There have been so many factors influencing the market's twists and turns now that it's easy to lose count.
Let's, however, take a look at seven that seem to be the most prevalent influences of the rapid-fire price action lately.
1. Price discovery
The notion that the marketplace actually can find a rational price, absent the influence of meddling central bankers, seems almost quaint. But we could be in the beginning stages of true price discovery as the Federal Reserve keeps the monetary printing presses shut down and prepares, at some point, to normalize interest rates.
Following the market correction that put the 12.5 percent off its 52-week high, the index's price-earnings ratio has fallen into line with historical norms near 16. In short, the market may finally have come to grips with the notion that in an economy struggling to grow more than 2 percent, a multiple of 18 is a little expensive.
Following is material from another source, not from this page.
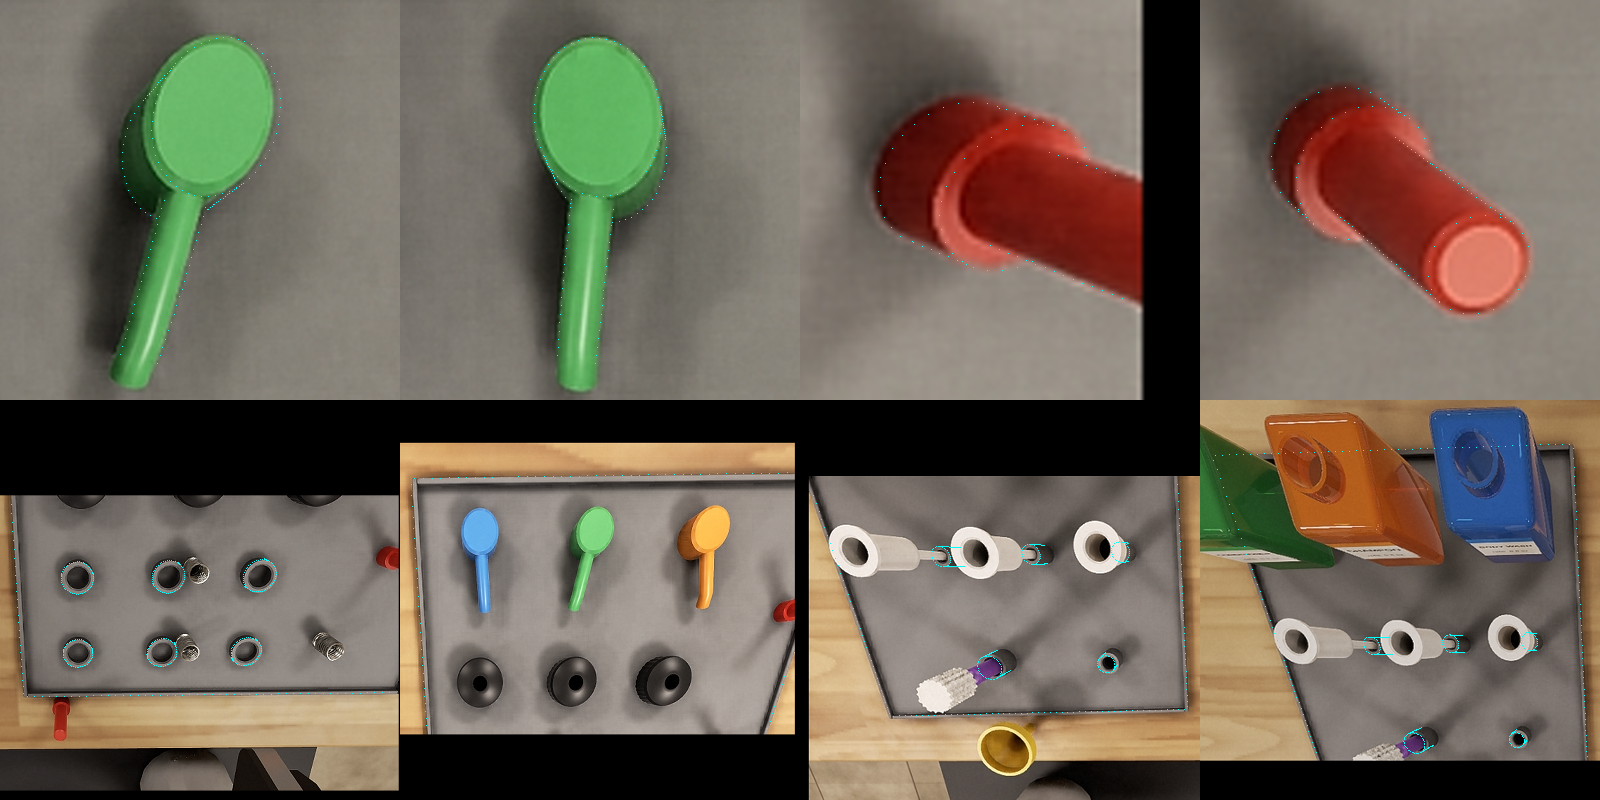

Couple that with a market that hasn't corrected in nearly four years, and you've got some key ingredients for volatility.
"What I think we're seeing is a typical late-stage bull market in which there are precious few shock absorbers for the market to withstand even a modest negative impact," said Scott Clemons, chief investment strategist at Brown Brothers Harriman. "When something happens, the market reaction is going to be magnified."
2. The Fed
Fed actions seem like low-hanging fruit at this point, but the logic is hard to dispute.
The S&P 500 had gained more than 7 percent from Jan. 1, 2014, until Oct. 29, which was the day the U.S. central bank ended the third round of quantitative easing, a monthly bond-buying program that swelled the Fed's balance sheet to $4.5 trillion and jacked up the stock market index by nearly 200 percent.
Since the end of QE3? The market's down about 4 percent. Pretty simple, maybe too simple, but hard to ignore.
China's economy is in flux, and central planners are desperately trying to use policy to soothe market fears that the nation is heading into a deep and prolonged slowdown.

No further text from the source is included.